MATT'S OCCASIONAL WRITING BLOG

Only a Show Worth Binging…

The last show my wife and I found that was worth binging was Ted Lasso. Before that, The Walking Dead (the first seasons, not the spin-offs). Before that? I honestly can't remember a show we both felt like we just had to watch. Suffice to say, "must see t.v." is a high bar in the Lucas house. Recently, though, we came across one that's got us hooked. Yes, we're a couple years late to the party, but Only Murders in the Building has got us planted on the couch for two episodes a night, every night, and looking forward to the fourth season.

 

A washed up Broadway director (Martin Short), a washed up small screen actor (Steve Martin), and an enigmatic, out-of-work twenty-something woman (Selena Gomez) all happen to live in the same tony Manhattan apartment building, the Arconia.
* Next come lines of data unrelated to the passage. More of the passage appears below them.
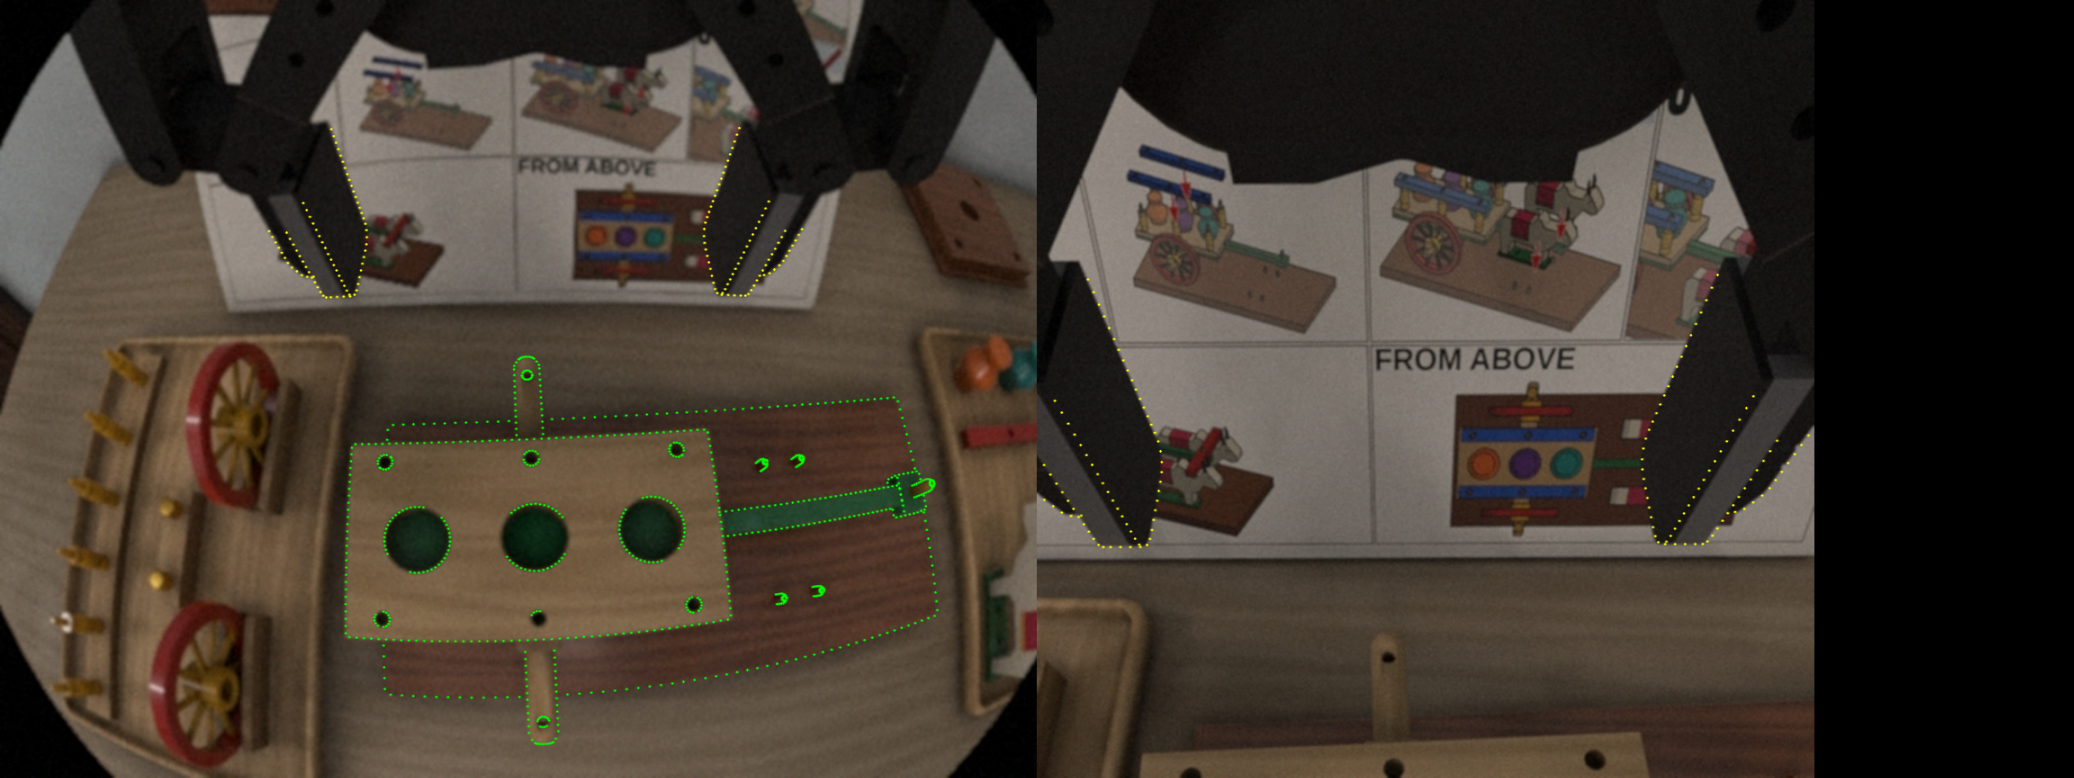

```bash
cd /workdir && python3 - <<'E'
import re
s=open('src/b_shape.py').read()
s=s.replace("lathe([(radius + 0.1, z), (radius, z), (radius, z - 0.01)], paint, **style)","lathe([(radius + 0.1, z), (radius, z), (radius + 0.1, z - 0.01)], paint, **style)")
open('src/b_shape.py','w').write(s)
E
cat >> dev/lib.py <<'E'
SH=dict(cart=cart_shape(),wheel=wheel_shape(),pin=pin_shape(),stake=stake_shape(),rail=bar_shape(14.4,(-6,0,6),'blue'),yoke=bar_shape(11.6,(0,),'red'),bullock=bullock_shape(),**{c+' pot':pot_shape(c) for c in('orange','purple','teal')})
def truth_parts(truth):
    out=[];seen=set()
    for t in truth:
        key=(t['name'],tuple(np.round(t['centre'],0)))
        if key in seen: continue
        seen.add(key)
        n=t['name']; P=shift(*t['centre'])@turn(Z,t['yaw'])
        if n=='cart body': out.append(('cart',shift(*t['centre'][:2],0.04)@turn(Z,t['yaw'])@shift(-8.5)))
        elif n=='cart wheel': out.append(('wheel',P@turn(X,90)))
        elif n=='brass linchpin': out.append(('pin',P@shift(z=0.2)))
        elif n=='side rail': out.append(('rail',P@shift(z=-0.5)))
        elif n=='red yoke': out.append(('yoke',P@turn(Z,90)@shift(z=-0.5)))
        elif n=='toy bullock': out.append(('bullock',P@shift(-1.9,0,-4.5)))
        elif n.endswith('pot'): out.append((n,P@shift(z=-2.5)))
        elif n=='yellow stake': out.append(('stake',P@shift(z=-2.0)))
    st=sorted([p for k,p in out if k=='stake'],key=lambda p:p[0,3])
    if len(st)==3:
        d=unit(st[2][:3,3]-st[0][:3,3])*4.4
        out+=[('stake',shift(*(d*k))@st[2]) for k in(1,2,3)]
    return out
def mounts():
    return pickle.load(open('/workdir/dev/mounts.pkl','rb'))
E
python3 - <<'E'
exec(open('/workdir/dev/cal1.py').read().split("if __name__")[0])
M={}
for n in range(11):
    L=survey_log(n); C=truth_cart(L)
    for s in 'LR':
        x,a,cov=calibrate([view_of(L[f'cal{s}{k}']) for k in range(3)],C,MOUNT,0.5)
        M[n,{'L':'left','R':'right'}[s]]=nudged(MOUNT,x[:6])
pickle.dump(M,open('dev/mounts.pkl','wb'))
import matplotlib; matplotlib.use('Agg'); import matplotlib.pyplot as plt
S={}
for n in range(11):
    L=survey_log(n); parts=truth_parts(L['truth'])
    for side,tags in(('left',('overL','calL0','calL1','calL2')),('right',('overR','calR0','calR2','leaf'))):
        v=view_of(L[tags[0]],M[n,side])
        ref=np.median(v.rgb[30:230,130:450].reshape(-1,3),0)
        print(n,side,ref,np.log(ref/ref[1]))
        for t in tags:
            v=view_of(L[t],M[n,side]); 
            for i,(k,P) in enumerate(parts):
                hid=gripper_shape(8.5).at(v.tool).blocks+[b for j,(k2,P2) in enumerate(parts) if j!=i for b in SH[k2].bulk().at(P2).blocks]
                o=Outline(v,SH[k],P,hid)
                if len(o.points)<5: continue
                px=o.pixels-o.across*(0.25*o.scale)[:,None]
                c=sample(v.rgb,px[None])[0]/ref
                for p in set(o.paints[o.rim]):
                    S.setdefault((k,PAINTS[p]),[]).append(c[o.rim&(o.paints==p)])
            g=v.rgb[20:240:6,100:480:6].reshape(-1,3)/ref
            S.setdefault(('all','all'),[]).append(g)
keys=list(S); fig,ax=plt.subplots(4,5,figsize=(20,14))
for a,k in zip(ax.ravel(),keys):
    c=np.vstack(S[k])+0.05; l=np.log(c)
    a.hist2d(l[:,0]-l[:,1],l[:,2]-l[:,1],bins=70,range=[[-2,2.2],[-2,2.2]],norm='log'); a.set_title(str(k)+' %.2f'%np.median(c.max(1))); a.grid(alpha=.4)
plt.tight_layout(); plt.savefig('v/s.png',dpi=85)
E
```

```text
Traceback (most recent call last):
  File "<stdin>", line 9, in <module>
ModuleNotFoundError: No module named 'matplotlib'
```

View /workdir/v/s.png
Strangers at first, each with their own complicated backstories and hang-ups, they share a love for a certain true crime prodcast, which brings them together. When a young man is found dead of an apparent self-inflicted gunshot in the Arconia, the trio believes there may be something more to his death than what it appears. They team up to investigate and, since the elder thespians have nothing better to do, decide to record their endeavor as a podcast of their own (eponymously called, Only Murders in the Building). Somehow the hapless team stumbles onto clues and make more headway in homicide investigations than the NYPD.

 

Martin Short is delightful as always; and Steve Martin and Selena Gomez round out the trio with solid performances of their own. What unfolds over the course of the first season is wry and witty and, in places, emotional. It's a great blend of twists and turns that dishes out just the right size of revelations at just the right times. 

 

As to that last point, as a writer, I can only admire how deftly the show paces the reveals--whether it's backstory or new twists or exposition. There's a knack to that kind of pacing, and it's very different than plot pacing. The latter concerns the story's flow (which, ideally, should vary, beat to beat, so that the audience feels compelled to follow along but not exhausted). Revelatory pacing is a trickier thing. A lot of modern fantasy fiction suffers from bad revelatory pacing. So many stories are stuffed to bursting with exposition at the beginning ("Ten thousand generations ago, King Malagascter the Malevolent sallied forth under his dark banner to claim the first of the twelve dragonstones guarded by the Saphire Paladins of Scara Notis, who were captained by the bold Lord Aethelban, sworn to protect it by his family's oath to the Archmage Dzzlbintil'dagon ..."). That's not pacing, it's an info dump. On the other hand, a reader needs enough backdrop and storyline to be able to know who's who and what the stakes are in a scene. Finding the sweet spot where the story unfolds organically and understandably is one of the harder parts of speculative fiction writing.

 

Though it's neither literature nor fantasy, Only Murders in the Building offers a good glimpse at how to find just the right revelatory pace. I highly recommend the show.

 

-Matt

Be the first to comment

So long, 2023

So long, 2023. Hello, 2024. Out with the old, in with the new. Rinse, recycle, repeat. 

 

In the time-honored spirit of new years, here's a look back--and forward--at what I've got going in speculative fiction.

 

In terms of publication, 2023 was good, though not great. 2021 and 2022 each had a novel. 2023 was a year of shorter works getting published. In something of a first, my weird Florida novella, Look With Your Eyes, was released by Ellysian Press. I also had two short stories come out in two anthologies from Raconteur Press: a historical fantasy, The Ass of Stratford (in I Can Explain Your Honor ...) and a Cormac-McCarthy-inspired humorous action piece, No Country for Dumbasses (in He Was Dead When I Got There ...).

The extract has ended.